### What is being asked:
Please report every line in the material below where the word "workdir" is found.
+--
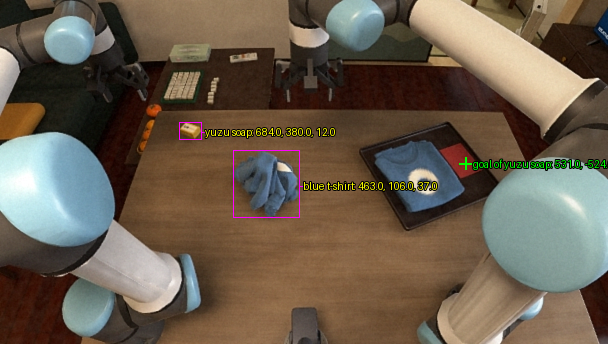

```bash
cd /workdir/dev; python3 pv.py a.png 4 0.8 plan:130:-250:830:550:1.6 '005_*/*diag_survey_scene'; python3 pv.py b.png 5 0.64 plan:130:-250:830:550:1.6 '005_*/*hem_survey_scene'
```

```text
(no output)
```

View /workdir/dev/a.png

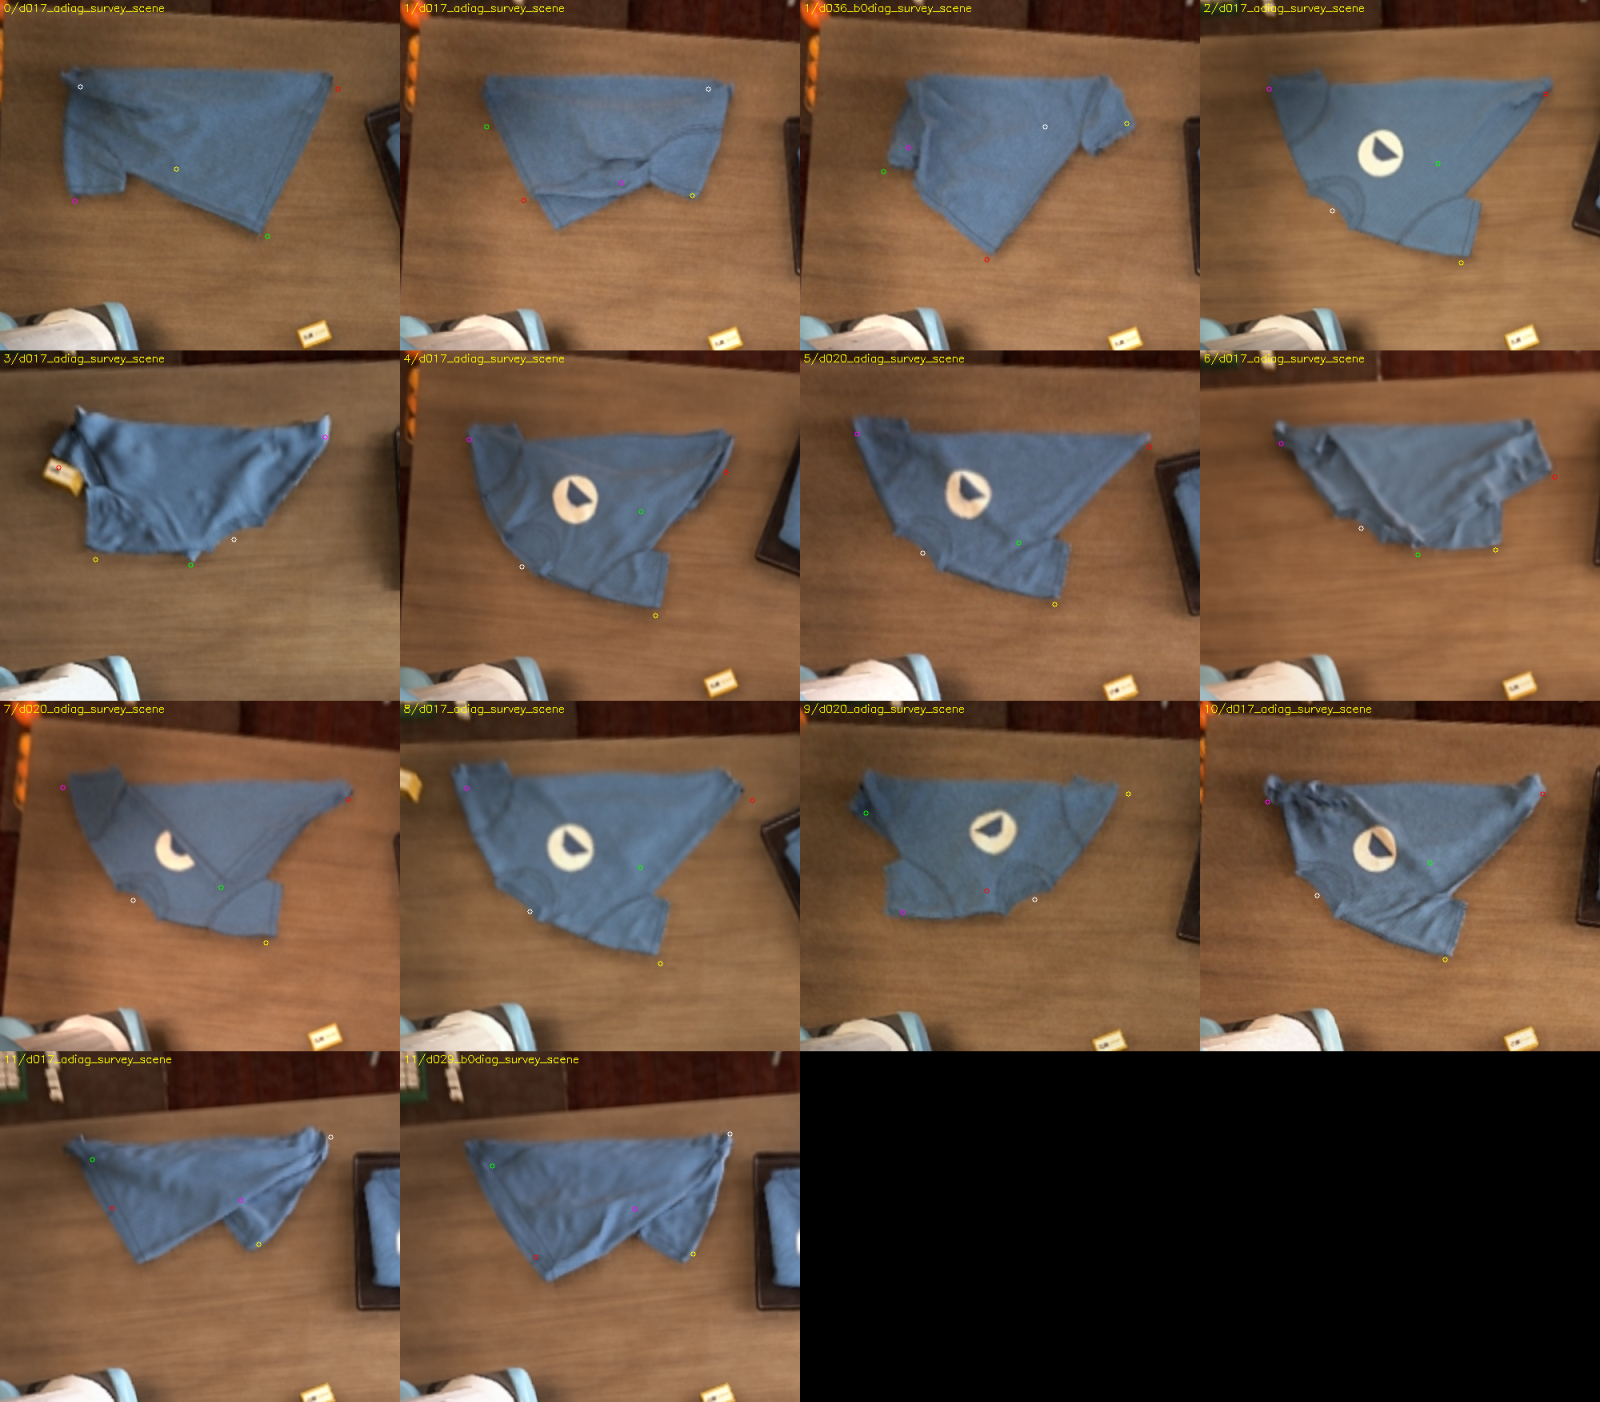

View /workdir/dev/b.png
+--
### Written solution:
cd /workdir/dev; python3 pv.py a.png 4 0.8 plan:130:-250:830:550:1.6 '005_*/*diag_survey_scene'; python3 pv.py b.png 5 0.64 plan:130:-250:830:550:1.6 '005_*/*hem_survey_scene'
View /workdir/dev/a.png
View /workdir/dev/b.png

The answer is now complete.